O cauteleiro, indignado, interpelava-me: “acha bem, homens a casar com homens?” Confesso que não tinha pensado no assunto posta a questão nesses termos. Os do cauteleiro. E imaginei a cerimónia como ele a estava de certeza a pensar: um sólido e honrado lavrador beirão, de barba rija e grisalha, a enfiar uma aliança no dedo de um igualmente sólido e honrado operário metalúrgico.
Dias depois, o Bispo da Guarda declarou que com o casamento homossexual o governo está a tapar o sol com a peneira e a desviar as atenções dos verdadeiros problemas do país. A opinião publicada caiu-lhe em cima e os jornais assinalaram o seu soundbite com bolas pretas e setas para baixo.
Veio de seguida o meu amigo Carlos Peixoto, na qualidade de deputado eleito pelo PSD no círculo da Guarda a alertar para as perigosas portas que o casamento homossexual iria abrir: hoje isto, amanhã o casamento de primos, quiçá de pais com filhas e de irmãs com irmãos. Os blogues não gostaram e Carlos Peixoto apanhou pela medida grande – até o Bispo da Guarda, o mesmo do parágrafo anterior, achou que o deputado tinha ido longe demais. Estivessem os jornais de referência atentos e teríamos mais uma chuva de bolas pretas.

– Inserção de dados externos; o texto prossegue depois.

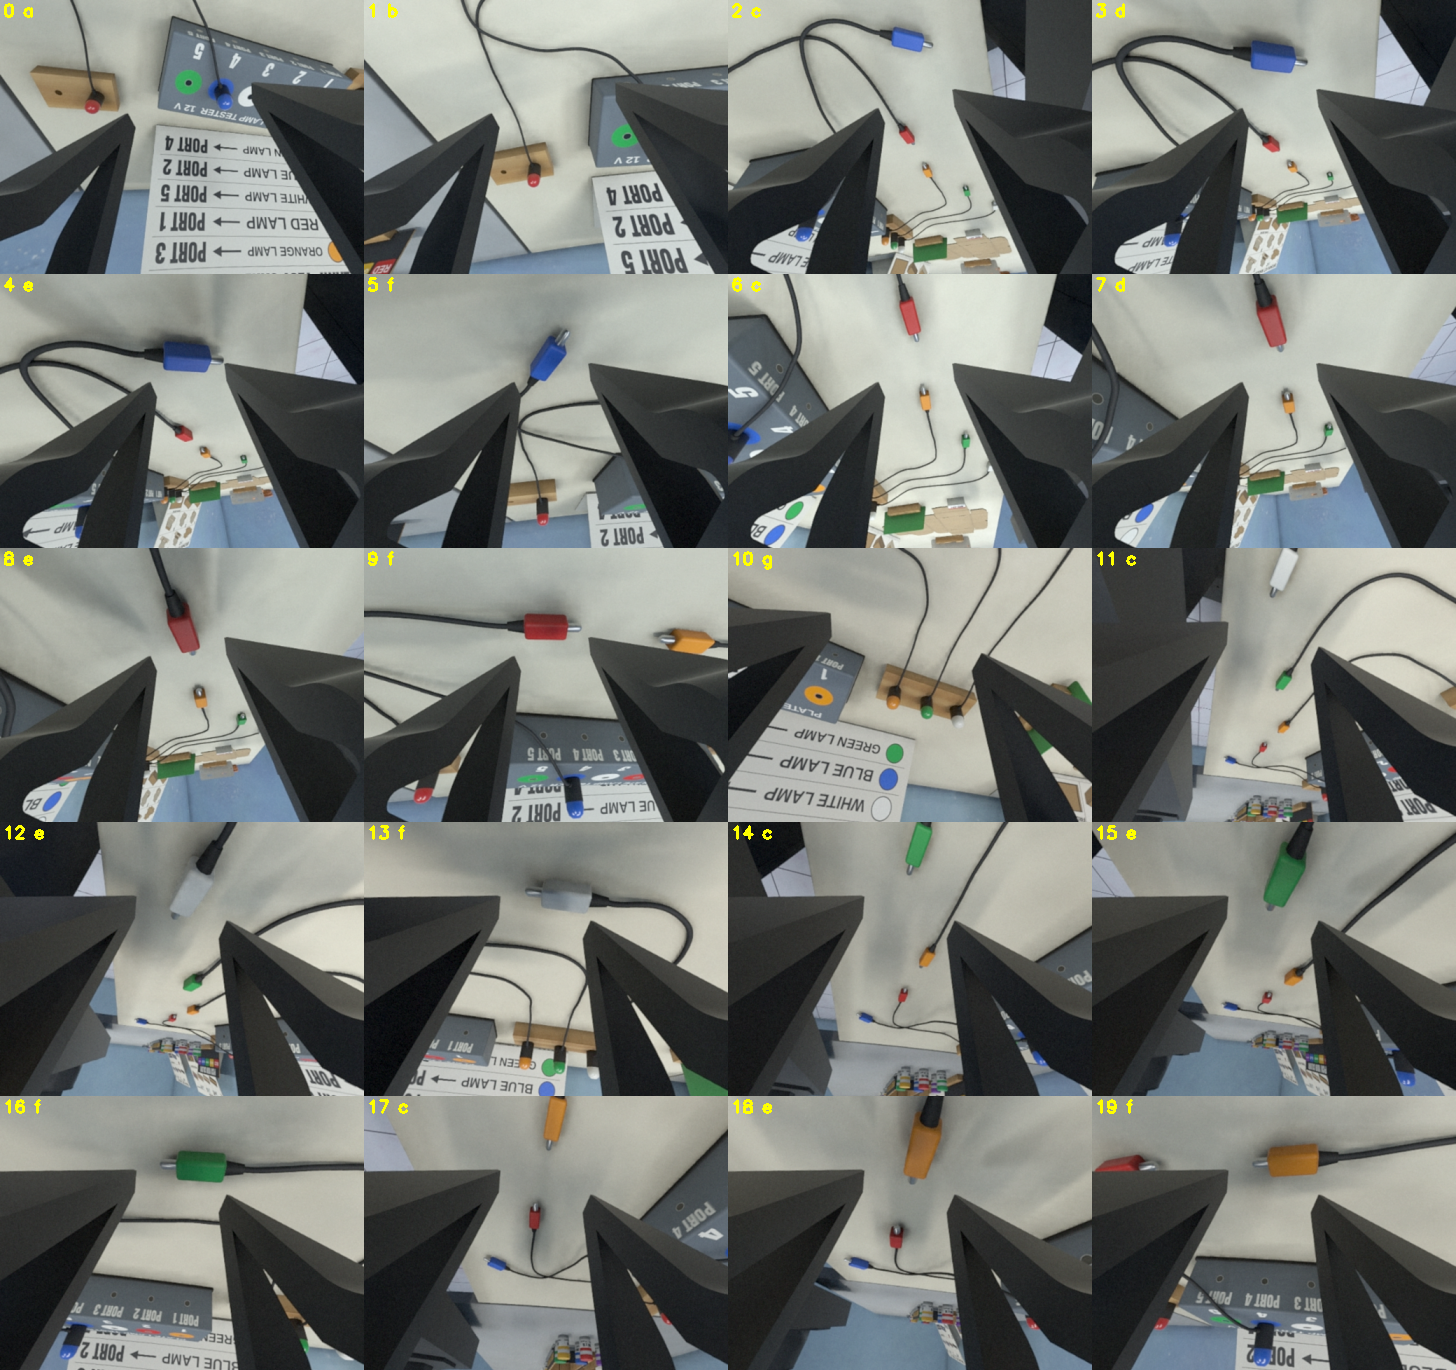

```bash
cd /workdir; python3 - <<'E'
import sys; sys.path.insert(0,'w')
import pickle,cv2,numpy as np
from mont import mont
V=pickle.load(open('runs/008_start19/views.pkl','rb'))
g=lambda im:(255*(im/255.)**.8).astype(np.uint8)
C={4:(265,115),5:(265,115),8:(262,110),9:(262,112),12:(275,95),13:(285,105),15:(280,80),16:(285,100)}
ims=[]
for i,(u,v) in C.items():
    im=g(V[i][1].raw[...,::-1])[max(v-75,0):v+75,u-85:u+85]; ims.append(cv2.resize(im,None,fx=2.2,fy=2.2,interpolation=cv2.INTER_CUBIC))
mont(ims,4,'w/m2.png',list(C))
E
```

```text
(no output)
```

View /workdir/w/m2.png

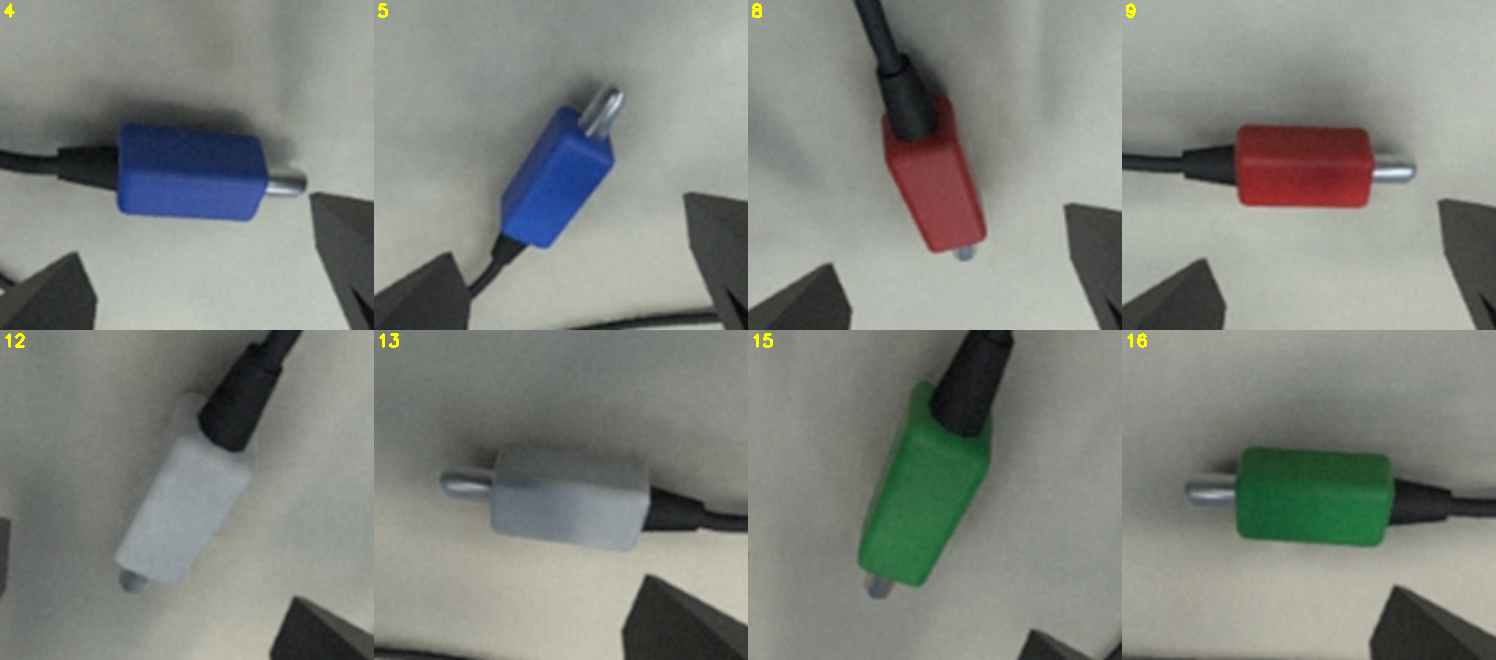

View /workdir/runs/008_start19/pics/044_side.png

Não sei se o Presidente da República estava atento às opiniões das nossas autoridades civis e religiosas, e deixemos por agora o cauteleiro em paz, mas resolveu tomar partido no assunto colocando-se ao lado do Bispo da Guarda. Cavaco declara que mais importante do que o casamento entre homens (ou entre mulheres), está preocupado com a dívida externa (o Bispo da Guarda já tinha avisado que nem que estivéssemos todos um ano sem comer a poderíamos pagar), com o desemprego e com o défice.
Parecem todos muito razoáveis, mas não concordo com nenhum. Antes de mais, como advogado só posso aplaudir a ideia. Se se casam, terão de se divorciar também! A vida não anda tão boa que se possa desprezar toda uma nova linha de negócios. Do cauteleiro retenho e respeito a sua estupefacção, que também a mim me vai custar imaginar algumas bodas, mas desde o início dos tempos que houve casamentos estranhos e daí não veio mal de maior ao mundo ou inconveniente que não pudesse ser resolvido por um bom advogado (e lá estou eu outra vez a dar-lhe). As objecções do Carlos Peixoto valem o que valem mas não devem impressionar-nos muito: a admissão do casamento homossexual não abre outras portas se não essa mesma. Não há uma qualquer espiral de aberrações à espreita de vez. Não é a partir de aqui que vão começar a reclamar as uniões entre espécies diferentes ou se vai desencadear a grande farra universal.
As prioridades? Claro que há prioridades, assim como é evidente que por haver prioridades não deixa de haver as necessidades mais comezinhas, não desaparecem os problemas menos importantes, não prescindimos dos nossos hábitos. Ou vamos deixar de celebrar a consoada até estar resolvido o problema do défice?
É por isso que, mesmo achando que não é um problema tão grave nem tão urgente como isso, acho que é de resolver de uma vez, admitindo o casamento entre homossexuais (eles lá sabem da sua vida) – até para nos concentrarmos melhor no que realmente importa.